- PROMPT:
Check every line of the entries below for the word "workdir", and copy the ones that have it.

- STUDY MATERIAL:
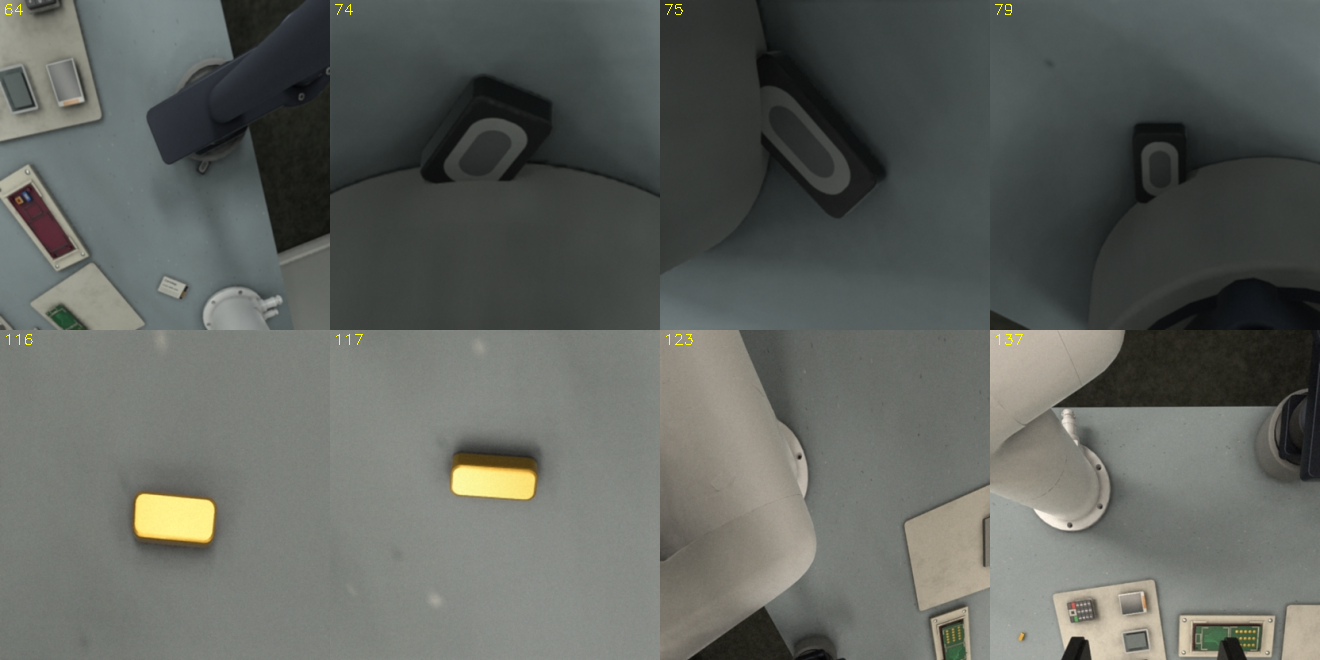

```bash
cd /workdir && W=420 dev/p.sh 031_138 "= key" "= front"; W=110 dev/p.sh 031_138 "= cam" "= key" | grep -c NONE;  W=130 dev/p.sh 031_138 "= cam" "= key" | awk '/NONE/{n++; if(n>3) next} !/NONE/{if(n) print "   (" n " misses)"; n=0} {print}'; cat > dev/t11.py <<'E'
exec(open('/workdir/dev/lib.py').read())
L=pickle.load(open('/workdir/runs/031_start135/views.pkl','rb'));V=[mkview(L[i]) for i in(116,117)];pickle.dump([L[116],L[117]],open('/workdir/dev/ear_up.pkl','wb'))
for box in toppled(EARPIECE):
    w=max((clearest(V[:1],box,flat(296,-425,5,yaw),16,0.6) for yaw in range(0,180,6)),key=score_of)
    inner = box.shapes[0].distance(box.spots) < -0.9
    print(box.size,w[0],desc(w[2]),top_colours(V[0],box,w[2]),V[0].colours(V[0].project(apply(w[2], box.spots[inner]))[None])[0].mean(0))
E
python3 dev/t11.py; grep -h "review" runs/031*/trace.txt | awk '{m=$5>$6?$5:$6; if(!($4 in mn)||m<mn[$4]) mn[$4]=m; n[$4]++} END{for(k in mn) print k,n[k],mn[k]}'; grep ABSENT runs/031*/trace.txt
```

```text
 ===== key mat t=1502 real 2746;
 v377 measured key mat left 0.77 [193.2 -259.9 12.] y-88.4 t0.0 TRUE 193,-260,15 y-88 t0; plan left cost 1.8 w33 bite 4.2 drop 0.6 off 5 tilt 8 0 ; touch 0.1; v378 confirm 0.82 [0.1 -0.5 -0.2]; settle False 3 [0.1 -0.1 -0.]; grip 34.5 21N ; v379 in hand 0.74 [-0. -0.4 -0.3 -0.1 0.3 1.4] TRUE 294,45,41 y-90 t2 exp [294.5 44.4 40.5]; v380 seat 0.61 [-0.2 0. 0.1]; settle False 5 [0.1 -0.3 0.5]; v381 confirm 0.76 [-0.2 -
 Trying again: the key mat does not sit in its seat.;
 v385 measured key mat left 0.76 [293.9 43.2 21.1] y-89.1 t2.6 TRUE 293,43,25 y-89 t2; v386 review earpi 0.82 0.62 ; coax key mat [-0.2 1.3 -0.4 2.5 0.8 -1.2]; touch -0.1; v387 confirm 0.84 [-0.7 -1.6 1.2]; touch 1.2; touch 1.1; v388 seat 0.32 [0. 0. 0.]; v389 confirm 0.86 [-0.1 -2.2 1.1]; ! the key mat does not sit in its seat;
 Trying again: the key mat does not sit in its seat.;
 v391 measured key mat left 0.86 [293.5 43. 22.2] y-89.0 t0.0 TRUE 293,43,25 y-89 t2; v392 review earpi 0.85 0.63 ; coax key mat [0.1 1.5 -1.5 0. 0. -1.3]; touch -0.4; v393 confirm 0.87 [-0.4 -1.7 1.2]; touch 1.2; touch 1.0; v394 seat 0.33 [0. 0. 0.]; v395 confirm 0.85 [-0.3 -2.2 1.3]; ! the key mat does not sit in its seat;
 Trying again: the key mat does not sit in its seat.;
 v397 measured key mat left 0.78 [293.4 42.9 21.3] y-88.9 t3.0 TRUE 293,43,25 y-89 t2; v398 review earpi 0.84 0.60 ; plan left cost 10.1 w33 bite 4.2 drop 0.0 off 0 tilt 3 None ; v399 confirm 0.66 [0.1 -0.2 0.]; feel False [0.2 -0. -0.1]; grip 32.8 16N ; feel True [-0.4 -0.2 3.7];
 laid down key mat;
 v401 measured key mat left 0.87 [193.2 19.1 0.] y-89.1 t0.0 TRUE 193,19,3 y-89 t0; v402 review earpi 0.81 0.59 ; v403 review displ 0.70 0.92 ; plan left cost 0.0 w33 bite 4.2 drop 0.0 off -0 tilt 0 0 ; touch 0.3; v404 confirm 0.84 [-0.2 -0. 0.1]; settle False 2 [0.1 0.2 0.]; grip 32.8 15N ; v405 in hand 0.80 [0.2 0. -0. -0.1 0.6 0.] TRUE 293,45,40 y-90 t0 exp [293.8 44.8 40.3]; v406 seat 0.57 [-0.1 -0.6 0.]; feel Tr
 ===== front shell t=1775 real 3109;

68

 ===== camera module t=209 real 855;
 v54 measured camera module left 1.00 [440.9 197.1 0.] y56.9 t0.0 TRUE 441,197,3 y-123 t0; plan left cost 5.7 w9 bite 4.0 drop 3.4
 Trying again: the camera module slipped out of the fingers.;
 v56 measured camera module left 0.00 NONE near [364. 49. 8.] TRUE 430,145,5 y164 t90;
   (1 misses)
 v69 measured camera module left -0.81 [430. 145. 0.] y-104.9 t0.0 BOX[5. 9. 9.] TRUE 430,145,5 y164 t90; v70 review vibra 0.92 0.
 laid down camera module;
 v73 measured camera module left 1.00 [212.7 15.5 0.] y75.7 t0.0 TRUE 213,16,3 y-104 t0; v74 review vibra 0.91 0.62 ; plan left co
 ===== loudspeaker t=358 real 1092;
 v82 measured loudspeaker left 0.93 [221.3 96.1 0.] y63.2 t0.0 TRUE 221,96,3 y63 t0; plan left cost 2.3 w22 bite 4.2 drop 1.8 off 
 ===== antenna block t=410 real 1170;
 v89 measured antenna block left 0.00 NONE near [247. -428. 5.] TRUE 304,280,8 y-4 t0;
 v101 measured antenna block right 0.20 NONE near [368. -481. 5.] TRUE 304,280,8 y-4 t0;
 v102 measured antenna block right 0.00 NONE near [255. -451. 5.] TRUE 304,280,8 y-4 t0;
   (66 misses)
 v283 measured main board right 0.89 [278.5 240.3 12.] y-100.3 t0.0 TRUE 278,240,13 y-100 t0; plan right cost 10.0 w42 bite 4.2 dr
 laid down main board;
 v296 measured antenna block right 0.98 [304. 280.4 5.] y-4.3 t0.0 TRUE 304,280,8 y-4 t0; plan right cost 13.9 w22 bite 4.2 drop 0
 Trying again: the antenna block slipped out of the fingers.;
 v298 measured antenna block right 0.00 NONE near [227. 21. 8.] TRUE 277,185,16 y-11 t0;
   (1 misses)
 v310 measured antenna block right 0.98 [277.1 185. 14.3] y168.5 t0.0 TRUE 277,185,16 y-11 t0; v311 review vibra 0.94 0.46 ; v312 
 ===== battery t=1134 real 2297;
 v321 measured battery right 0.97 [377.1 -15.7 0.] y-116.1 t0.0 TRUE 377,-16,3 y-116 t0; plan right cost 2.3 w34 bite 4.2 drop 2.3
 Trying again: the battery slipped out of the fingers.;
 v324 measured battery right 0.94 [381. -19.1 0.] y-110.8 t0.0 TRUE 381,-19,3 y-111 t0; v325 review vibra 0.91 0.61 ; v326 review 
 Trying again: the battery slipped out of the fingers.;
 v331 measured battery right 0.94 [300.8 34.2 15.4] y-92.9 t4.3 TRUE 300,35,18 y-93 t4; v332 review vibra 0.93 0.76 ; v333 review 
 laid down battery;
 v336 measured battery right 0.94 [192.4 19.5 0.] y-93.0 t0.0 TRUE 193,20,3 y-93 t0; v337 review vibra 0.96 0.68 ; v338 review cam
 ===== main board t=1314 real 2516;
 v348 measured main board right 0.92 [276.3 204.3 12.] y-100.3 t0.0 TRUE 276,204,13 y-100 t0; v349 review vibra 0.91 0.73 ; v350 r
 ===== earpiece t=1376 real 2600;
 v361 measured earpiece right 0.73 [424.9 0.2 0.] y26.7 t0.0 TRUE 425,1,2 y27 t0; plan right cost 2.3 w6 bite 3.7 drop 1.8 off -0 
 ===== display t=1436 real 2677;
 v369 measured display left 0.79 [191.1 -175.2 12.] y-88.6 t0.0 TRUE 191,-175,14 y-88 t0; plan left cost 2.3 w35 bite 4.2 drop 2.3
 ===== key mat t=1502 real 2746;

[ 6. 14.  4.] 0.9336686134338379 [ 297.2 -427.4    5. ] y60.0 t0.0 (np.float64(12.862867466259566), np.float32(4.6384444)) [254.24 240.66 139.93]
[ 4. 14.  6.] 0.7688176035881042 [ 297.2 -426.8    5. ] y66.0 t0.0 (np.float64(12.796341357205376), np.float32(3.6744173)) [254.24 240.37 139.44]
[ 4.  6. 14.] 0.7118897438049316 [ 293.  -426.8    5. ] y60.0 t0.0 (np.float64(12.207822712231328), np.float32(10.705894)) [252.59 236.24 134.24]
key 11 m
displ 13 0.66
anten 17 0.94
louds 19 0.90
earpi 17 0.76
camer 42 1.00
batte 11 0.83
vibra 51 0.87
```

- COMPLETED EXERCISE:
cd /workdir && W=420 dev/p.sh 031_138 "= key" "= front"; W=110 dev/p.sh 031_138 "= cam" "= key" | grep -c NONE;  W=130 dev/p.sh 031_138 "= cam" "= key" | awk '/NONE/{n++; if(n>3) next} !/NONE/{if(n) print "   (" n " misses)"; n=0} {print}'; cat > dev/t11.py <<'E'
exec(open('/workdir/dev/lib.py').read())
L=pickle.load(open('/workdir/runs/031_start135/views.pkl','rb'));V=[mkview(L[i]) for i in(116,117)];pickle.dump([L[116],L[117]],open('/workdir/dev/ear_up.pkl','wb'))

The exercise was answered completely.